Lubbock's municipal election is now underway, with early voting continuing through May 3 ahead of Election Day on May 7.

Eligible voters are able to cast their ballot at over a dozen voting centers throughout town. Find your nearest polling place, and other information about the election, on the Lubbock County Elections Office website.

Also on that website, you can see a preview of your ballot. Following last year's redistricting process, many voting boundaries changed. If your voter registration address is up-to-date, the sample ballot will tell you which districts you are now in.

You'll also see two state constitutional amendment propositions
on ballots. Those are both about property taxes and are explained in this article from The Texas Newsroom.

Here is some more background on each local race and a round-up of Texas Tech Public Media's coverage of this year's city elections:

Mayor

Current Lubbock Mayor Dan Pope announced in November he would not seek another term. He is one of a handful of mayors in the city's history to serve for six years.

Five candidates are now vying for the position. This is the order their names will appear on the ballot: Tray Payne, Gulrez "Gus" Khan, Stephen Sanders, Adam Hernandez and Epifanio "Major" Garza.

Learn more about each candidate and where they stand on key issues through our "West Texas Town Hall: Lubbock Mayoral Forum."

District 1

Juan Chadis, who has represented northeast Lubbock's District 1 on the council, announced earlier this year he would not run for re-election. He was first elected in 2016.

Christy Martinez-Garcia and Pat Kelly are competing for the seat.

Both candidates talked with Texas Tech Public Media about their campaigns and goals for our "Conversations with Candidates" series. Those interviews are linked to the candidates' names.

District 3

Jeff Griffith has served District 3 on the Lubbock City Council since 2014 and is also not campaigning for another term.

Multiple residents pulled paperwork to possibly run for the seat, but only one completed it. That means Mark McBrayer is the de facto next representative of the Central Lubbock area.

He also participated in our "Conversations with Candidates" series, linked above.

District 5

Current District 5 Councilman Randy Christian is running for re-election. He was the only candidate for the southwest Lubbock district on the ballot in 2018, when he first joined the council. He talked about his experiences on the dais in our "Conversations with Candidates" interview.

This election cycle is different. He's challenged by Chase Head and Bill Felton, who both visited the Texas Tech Public Media studio for our candidate interview series.

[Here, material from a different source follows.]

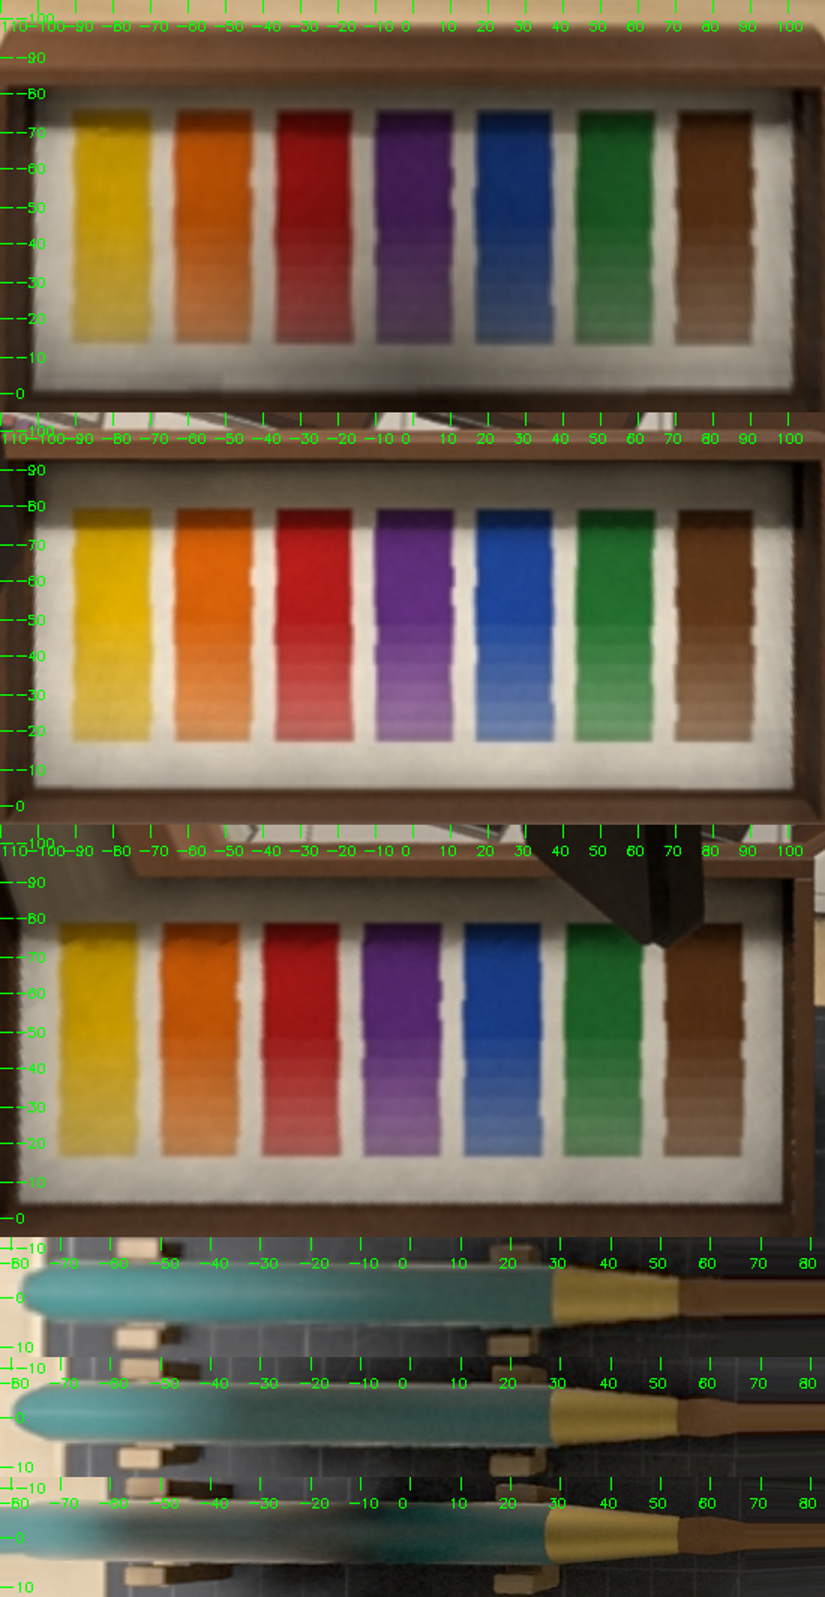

Dr. Jennifer Wilson and Keri Thomas are also campaigning for the position. They did not respond to interview and scheduling requests by Texas Tech Public Media's deadline.

Lubbock ISD School Board

Three school board representatives seeking re-election this year have challengers. That's led to a more politically-charged election for these nonpartisan seats, as previously reported by Texas Tech Public Media.

Beth Bridges is the current at-large representative and is seeking another term. Dr. Brian Carr and Angelina Mojica are also running for the position. All registered voters who live in the Lubbock ISD school district can vote in this race.

Lubbock ISD's District 3 includes the southwest portion of the district. Jason Ratliff is the incumbent for the position. Jason Rinaldo is a first-time candidate running for the seat.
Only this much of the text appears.